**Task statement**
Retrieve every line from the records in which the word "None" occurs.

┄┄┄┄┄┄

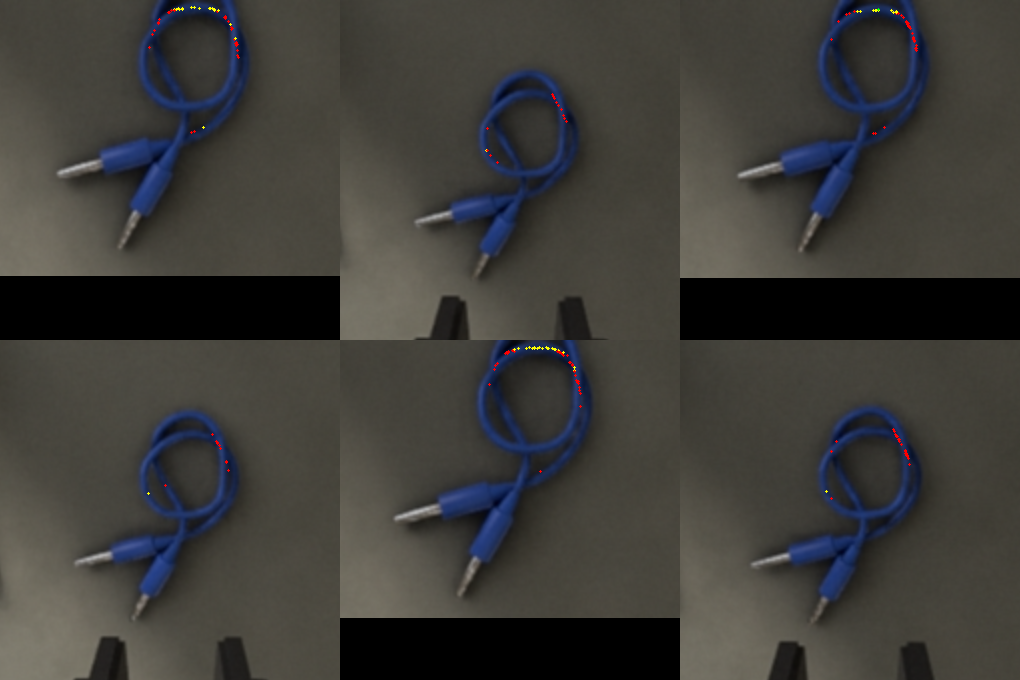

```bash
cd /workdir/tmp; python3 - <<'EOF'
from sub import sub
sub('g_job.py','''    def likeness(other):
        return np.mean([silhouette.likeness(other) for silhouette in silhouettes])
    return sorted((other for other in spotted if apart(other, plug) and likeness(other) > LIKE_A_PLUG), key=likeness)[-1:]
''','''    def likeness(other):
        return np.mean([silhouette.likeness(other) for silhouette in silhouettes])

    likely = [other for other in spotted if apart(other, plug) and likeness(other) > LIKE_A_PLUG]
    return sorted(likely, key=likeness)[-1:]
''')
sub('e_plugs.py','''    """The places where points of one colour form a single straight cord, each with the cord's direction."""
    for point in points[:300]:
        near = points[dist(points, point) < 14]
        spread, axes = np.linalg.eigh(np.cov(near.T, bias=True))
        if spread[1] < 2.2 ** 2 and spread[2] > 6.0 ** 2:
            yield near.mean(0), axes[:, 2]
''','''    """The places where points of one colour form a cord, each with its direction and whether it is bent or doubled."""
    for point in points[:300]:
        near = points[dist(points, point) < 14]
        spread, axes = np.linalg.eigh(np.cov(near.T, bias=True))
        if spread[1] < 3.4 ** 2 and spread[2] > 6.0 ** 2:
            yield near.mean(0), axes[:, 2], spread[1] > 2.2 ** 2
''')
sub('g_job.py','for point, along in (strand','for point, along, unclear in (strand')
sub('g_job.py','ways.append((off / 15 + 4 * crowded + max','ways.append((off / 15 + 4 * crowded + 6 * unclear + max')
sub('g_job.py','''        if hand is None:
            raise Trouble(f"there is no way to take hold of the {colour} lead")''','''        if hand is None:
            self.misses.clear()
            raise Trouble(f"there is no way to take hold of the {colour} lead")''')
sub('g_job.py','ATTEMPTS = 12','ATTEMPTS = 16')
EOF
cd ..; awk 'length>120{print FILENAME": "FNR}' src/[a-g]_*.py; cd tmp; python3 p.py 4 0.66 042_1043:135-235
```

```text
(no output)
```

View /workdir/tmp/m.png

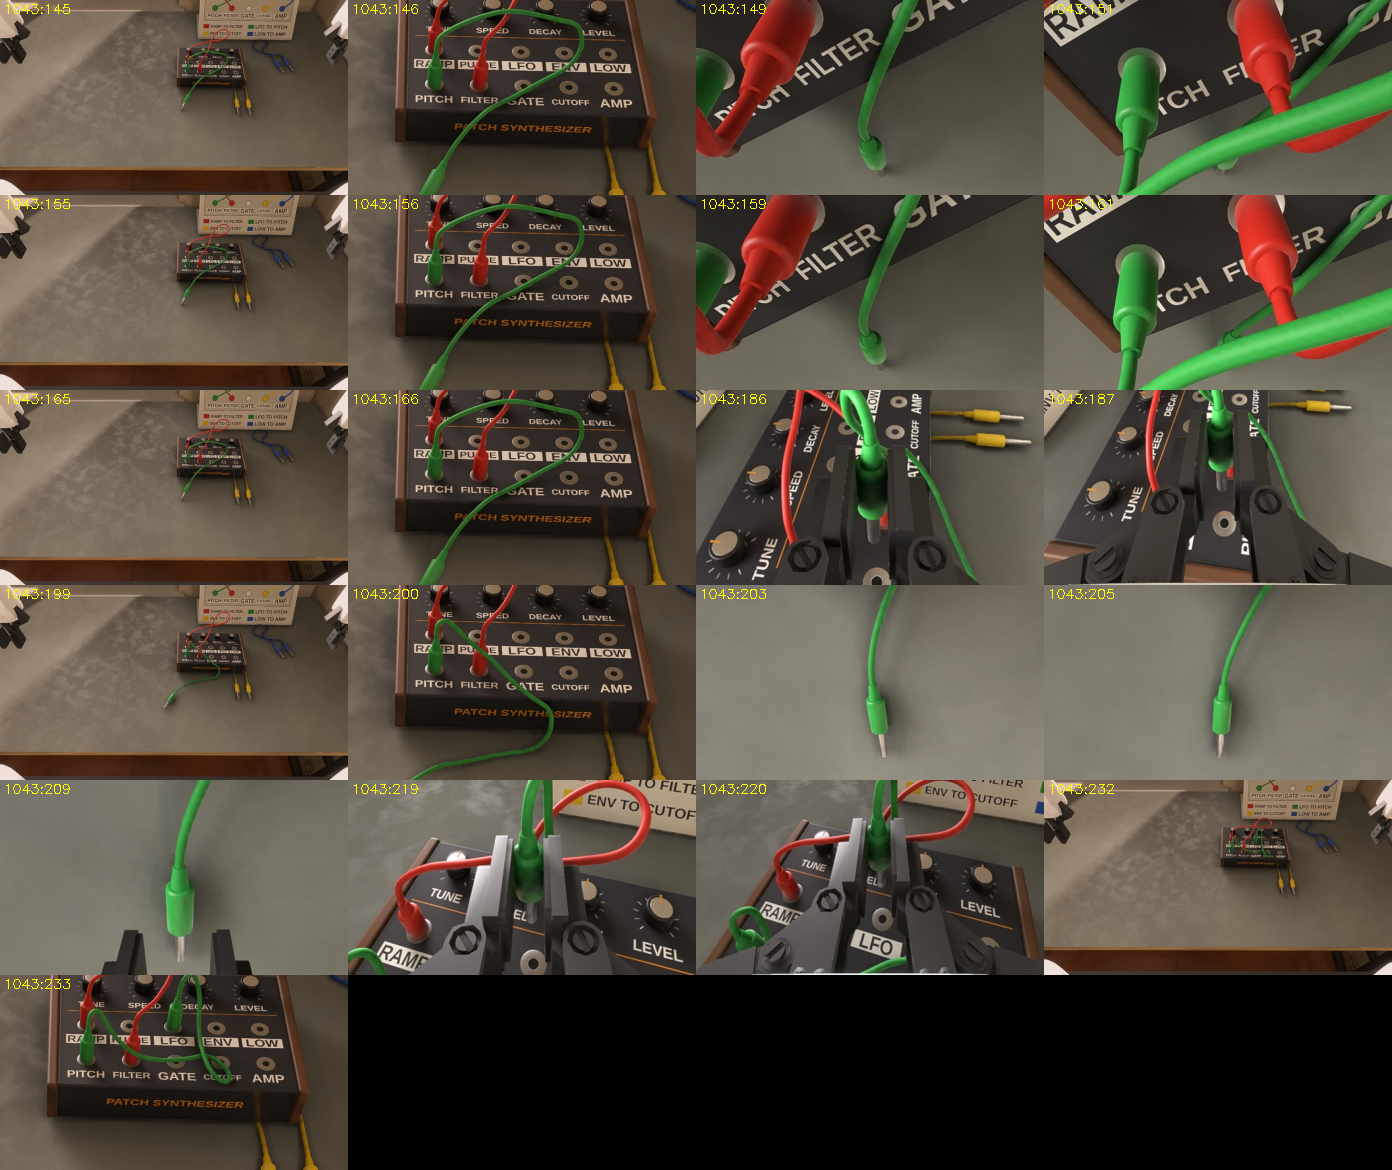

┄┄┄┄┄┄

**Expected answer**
sub('g_job.py','''        if hand is None:
            raise Trouble(f"there is no way to take hold of the {colour} lead")''','''        if hand is None:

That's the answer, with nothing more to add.